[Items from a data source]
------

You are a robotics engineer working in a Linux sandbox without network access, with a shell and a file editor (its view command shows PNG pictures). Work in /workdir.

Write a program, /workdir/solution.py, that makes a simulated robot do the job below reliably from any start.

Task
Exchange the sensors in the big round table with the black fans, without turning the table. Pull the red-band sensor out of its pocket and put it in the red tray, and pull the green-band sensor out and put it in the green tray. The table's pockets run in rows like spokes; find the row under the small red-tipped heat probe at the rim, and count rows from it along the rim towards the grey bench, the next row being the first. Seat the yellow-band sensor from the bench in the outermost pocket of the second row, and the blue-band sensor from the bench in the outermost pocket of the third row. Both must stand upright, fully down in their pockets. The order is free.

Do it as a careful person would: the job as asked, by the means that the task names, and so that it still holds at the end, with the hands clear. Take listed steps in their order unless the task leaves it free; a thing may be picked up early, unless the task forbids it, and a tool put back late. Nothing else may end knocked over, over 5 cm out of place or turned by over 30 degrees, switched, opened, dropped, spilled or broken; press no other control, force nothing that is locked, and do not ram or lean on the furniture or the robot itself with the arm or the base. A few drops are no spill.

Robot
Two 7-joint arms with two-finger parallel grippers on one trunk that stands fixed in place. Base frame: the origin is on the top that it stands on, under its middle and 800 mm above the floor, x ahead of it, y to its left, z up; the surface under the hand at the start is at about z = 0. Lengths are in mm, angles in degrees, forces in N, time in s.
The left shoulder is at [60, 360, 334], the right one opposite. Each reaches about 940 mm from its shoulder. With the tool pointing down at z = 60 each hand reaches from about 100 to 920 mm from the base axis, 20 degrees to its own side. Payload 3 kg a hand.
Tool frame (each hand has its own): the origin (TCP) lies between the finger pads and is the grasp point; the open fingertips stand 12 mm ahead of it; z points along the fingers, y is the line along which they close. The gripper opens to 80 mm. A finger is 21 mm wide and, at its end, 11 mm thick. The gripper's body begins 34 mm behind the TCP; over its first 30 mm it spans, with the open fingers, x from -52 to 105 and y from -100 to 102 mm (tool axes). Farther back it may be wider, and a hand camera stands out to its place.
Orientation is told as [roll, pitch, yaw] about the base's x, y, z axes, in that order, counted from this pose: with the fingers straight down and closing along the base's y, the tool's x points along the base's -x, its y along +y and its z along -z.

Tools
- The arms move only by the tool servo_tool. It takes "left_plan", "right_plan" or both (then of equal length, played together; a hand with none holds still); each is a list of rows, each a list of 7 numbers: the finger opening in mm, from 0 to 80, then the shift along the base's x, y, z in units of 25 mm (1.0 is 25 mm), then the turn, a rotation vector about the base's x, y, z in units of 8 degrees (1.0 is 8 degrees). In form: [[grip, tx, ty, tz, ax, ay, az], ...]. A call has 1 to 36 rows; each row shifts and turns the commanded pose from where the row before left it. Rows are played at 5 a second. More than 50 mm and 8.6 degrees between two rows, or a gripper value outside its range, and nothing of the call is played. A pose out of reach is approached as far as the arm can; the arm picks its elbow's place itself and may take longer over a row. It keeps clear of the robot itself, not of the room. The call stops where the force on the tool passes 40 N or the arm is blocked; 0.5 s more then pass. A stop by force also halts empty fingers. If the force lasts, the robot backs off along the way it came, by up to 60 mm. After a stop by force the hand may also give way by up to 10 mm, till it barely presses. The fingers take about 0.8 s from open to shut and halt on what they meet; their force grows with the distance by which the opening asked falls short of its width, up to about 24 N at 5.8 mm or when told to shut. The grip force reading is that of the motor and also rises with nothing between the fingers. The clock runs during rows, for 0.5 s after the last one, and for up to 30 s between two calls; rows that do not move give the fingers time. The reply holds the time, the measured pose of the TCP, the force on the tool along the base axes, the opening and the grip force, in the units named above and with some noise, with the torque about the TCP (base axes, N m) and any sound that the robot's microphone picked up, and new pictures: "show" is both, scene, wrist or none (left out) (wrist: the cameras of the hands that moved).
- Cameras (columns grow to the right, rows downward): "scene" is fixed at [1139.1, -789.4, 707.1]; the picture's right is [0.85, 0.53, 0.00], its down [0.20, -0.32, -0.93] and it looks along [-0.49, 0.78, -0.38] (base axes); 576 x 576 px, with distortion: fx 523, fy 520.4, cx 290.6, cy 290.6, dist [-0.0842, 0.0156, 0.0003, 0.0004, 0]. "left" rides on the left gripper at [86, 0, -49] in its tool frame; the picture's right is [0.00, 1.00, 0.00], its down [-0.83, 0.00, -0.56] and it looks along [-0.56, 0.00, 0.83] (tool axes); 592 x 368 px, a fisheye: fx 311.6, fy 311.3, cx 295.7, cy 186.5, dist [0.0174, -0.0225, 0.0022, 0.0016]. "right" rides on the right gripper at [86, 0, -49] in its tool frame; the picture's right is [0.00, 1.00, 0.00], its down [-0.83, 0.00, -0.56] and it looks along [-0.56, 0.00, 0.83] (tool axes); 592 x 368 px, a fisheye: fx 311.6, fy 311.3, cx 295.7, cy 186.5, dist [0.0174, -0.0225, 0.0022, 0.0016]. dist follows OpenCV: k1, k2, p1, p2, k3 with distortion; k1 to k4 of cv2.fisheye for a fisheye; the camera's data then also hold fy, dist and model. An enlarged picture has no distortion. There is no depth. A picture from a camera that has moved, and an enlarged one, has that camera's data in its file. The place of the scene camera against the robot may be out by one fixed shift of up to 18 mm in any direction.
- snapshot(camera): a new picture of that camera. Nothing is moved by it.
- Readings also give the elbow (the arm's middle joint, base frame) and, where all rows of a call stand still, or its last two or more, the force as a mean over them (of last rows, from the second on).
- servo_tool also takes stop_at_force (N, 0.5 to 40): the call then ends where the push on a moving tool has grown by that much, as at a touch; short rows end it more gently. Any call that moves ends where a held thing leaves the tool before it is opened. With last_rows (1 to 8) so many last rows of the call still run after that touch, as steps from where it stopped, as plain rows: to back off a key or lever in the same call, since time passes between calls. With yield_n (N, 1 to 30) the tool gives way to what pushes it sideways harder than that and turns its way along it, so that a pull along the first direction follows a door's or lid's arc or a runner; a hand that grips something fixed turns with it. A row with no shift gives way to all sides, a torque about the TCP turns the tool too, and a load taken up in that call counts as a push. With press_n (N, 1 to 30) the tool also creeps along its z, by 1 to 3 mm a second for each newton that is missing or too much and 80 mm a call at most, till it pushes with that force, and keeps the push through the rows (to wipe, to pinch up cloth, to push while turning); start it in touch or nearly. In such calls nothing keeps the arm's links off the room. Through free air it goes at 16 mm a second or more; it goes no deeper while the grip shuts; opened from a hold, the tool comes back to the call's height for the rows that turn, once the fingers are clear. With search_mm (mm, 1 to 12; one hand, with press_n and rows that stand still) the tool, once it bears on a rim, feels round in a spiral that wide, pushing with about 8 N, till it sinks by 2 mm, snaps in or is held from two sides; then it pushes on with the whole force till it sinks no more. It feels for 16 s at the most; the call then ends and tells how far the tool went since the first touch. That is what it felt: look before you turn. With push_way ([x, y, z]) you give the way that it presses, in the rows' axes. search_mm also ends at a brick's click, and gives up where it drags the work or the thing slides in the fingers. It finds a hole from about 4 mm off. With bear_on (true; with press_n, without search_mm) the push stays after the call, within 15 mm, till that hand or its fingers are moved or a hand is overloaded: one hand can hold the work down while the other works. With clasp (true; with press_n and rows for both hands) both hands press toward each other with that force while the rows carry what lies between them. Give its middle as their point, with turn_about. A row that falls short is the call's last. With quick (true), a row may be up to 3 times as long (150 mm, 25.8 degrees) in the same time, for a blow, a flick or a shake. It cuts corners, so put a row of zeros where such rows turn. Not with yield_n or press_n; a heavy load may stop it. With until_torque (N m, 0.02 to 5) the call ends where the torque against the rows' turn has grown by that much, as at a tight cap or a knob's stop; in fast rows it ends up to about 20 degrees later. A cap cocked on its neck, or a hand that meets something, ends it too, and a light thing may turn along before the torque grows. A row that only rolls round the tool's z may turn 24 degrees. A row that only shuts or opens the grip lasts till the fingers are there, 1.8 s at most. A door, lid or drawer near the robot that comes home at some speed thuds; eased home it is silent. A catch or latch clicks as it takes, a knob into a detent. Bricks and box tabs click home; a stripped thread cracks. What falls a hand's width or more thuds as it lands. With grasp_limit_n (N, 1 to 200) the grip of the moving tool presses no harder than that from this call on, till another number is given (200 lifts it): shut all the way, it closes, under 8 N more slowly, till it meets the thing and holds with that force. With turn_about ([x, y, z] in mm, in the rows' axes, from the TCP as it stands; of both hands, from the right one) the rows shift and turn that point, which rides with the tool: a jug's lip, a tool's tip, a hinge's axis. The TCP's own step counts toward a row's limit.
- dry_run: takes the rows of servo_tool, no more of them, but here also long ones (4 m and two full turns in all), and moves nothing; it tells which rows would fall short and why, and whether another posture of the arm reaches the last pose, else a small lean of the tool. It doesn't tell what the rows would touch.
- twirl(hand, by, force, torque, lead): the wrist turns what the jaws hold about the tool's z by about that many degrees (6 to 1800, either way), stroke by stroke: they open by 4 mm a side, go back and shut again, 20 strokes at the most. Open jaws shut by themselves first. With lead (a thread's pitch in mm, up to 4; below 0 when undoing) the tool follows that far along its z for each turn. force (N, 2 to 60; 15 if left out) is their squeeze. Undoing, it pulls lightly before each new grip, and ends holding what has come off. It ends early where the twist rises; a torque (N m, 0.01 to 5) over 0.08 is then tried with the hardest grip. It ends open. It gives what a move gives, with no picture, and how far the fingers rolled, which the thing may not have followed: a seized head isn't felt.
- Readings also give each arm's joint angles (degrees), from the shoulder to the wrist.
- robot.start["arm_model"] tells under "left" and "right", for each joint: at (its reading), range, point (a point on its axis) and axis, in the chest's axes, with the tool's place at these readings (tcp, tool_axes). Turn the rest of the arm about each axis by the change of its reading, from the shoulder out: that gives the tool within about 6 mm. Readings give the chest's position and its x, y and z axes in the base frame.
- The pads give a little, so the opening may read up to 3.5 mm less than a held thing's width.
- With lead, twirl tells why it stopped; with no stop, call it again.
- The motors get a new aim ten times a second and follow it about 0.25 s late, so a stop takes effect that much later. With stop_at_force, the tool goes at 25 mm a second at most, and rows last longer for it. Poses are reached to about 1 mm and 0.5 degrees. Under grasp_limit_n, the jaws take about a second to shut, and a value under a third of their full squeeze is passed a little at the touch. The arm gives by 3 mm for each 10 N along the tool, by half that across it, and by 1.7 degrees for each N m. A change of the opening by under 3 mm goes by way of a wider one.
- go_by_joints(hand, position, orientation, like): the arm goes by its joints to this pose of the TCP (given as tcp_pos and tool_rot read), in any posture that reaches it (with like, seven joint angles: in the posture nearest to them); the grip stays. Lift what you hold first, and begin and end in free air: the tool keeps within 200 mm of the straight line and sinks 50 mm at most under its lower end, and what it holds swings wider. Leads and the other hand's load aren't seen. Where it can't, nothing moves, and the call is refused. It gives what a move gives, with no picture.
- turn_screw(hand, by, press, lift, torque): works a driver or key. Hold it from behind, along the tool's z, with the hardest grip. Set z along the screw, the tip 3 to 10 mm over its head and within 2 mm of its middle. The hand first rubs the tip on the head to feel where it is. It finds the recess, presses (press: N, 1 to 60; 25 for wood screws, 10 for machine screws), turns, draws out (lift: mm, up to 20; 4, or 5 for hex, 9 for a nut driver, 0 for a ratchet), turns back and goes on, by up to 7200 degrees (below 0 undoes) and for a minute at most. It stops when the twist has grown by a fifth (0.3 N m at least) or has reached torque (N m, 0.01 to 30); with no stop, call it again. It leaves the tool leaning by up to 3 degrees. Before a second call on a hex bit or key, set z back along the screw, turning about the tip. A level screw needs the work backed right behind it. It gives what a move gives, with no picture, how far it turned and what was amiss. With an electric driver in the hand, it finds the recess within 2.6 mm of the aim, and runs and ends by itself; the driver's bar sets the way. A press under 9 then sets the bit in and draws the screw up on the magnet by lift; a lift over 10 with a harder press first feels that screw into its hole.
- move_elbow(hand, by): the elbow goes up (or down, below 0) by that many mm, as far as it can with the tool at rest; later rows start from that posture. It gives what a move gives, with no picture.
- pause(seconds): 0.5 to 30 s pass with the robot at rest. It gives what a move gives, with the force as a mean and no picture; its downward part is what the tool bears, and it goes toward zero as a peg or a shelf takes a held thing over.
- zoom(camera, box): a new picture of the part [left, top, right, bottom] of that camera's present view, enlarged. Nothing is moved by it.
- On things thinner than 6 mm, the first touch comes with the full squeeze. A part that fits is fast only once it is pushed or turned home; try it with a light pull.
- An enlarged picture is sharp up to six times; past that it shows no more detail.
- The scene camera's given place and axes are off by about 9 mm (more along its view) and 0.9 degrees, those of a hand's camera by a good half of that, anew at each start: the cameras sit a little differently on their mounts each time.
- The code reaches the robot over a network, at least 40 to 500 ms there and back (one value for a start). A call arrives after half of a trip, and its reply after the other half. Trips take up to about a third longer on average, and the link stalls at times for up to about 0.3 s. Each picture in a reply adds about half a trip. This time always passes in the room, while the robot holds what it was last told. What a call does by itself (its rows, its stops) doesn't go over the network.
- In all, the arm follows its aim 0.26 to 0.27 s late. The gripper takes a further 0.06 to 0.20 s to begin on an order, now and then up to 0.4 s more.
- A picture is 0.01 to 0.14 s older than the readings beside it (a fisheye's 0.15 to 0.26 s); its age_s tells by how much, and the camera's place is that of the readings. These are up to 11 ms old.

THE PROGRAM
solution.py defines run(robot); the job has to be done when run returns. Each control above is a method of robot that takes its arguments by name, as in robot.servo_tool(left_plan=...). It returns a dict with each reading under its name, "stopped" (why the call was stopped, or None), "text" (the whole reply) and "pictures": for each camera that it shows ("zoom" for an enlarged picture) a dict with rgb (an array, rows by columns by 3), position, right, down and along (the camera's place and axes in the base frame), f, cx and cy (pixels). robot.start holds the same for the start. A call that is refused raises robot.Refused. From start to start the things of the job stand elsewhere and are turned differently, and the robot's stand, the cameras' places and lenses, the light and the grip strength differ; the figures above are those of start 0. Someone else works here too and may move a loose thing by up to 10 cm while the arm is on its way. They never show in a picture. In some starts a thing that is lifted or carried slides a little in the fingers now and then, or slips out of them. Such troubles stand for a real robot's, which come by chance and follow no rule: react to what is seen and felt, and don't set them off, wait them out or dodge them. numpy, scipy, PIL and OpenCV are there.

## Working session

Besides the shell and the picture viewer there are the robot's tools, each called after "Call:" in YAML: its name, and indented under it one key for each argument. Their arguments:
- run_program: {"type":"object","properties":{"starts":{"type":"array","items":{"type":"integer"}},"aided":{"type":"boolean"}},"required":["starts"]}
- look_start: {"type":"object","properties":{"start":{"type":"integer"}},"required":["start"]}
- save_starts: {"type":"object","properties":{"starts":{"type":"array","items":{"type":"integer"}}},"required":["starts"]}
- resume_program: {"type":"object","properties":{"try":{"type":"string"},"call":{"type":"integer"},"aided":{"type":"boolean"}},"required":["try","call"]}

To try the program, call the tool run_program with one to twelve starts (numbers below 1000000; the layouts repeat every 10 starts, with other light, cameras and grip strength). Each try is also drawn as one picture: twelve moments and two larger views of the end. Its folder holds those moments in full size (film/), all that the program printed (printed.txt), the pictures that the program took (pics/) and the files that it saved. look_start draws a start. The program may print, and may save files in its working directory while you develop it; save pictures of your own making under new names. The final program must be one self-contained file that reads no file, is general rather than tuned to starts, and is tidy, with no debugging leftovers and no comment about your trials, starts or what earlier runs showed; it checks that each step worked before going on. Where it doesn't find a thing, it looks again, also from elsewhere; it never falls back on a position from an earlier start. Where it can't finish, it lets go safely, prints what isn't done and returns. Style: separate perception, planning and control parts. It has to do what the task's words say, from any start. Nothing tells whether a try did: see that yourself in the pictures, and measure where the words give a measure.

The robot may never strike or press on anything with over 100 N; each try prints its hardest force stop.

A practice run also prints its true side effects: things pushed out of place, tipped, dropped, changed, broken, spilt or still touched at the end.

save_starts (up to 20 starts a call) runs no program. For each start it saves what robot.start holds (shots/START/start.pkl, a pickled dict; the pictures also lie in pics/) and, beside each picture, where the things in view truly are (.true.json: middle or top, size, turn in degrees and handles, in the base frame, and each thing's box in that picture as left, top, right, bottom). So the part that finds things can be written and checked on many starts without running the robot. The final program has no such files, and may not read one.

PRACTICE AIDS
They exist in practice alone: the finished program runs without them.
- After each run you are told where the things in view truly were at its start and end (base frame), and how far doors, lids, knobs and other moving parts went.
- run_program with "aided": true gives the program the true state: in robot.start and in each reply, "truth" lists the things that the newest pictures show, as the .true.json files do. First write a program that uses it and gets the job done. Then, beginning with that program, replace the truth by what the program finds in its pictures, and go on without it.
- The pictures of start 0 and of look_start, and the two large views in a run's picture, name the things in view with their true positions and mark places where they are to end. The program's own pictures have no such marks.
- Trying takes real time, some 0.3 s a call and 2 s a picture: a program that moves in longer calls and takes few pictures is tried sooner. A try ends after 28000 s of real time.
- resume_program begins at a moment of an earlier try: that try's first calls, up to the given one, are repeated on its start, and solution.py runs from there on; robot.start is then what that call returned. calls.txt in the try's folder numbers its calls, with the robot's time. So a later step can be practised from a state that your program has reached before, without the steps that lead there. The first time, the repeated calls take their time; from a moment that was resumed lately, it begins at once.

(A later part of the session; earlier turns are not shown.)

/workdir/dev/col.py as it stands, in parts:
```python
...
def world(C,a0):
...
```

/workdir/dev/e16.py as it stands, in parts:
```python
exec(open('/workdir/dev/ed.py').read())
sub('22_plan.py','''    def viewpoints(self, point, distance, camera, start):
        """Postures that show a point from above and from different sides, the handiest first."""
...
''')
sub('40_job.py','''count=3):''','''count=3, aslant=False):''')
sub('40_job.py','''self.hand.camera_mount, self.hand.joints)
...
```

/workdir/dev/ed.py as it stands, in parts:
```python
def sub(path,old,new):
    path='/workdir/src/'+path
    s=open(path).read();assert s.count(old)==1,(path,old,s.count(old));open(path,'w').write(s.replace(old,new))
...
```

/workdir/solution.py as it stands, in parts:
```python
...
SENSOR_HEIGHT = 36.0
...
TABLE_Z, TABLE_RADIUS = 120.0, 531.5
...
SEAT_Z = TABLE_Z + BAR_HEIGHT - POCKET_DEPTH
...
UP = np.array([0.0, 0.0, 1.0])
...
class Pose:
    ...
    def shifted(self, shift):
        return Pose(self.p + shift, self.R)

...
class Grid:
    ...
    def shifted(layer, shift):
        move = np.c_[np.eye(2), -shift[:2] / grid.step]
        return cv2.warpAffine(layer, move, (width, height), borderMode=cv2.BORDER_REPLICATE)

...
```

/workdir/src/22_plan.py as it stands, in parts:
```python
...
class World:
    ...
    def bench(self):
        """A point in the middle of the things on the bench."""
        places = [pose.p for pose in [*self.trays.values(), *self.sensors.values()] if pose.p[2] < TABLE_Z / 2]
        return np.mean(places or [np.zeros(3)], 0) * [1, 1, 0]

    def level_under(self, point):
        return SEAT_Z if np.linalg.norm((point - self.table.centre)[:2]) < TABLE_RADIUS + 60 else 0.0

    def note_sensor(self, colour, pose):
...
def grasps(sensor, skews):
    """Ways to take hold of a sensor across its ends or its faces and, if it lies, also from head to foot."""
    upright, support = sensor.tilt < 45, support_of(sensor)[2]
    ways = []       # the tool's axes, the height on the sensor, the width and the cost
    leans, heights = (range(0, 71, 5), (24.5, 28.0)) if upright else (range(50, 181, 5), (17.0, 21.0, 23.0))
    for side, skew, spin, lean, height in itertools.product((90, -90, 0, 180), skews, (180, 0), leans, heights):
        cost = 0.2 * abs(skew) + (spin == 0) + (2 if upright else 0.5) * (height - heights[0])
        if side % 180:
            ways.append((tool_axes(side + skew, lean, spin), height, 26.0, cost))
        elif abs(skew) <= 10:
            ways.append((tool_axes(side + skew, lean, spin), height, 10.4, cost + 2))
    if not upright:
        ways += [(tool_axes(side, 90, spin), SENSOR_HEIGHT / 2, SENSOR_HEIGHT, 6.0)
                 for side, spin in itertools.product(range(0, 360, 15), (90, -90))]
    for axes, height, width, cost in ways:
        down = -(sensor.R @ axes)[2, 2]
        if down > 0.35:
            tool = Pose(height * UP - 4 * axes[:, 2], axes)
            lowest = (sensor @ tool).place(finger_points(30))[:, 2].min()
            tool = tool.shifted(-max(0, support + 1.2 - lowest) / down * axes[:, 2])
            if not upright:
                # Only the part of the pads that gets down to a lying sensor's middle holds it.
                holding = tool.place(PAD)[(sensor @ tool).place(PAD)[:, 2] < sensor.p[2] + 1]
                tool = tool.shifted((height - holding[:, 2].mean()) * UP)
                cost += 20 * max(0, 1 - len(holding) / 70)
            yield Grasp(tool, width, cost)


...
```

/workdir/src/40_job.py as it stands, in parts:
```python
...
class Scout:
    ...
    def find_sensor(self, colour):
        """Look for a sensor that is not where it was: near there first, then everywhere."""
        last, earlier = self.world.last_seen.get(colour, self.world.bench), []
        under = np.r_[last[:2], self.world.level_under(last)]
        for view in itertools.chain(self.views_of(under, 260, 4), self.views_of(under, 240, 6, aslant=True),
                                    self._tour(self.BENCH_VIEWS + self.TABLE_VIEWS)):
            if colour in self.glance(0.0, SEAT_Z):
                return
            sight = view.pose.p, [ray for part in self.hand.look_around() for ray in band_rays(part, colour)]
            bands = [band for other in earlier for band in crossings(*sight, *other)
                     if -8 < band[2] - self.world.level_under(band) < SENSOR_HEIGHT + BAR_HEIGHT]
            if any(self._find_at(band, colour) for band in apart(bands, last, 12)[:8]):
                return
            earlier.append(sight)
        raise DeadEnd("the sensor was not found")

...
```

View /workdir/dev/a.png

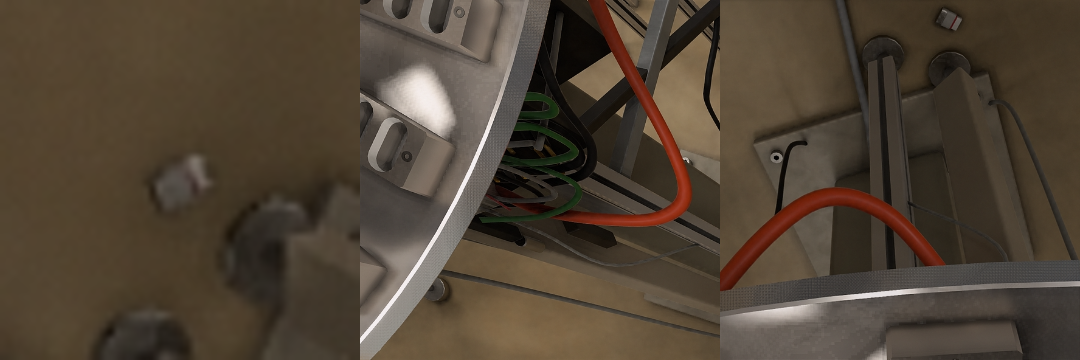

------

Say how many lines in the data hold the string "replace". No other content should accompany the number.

2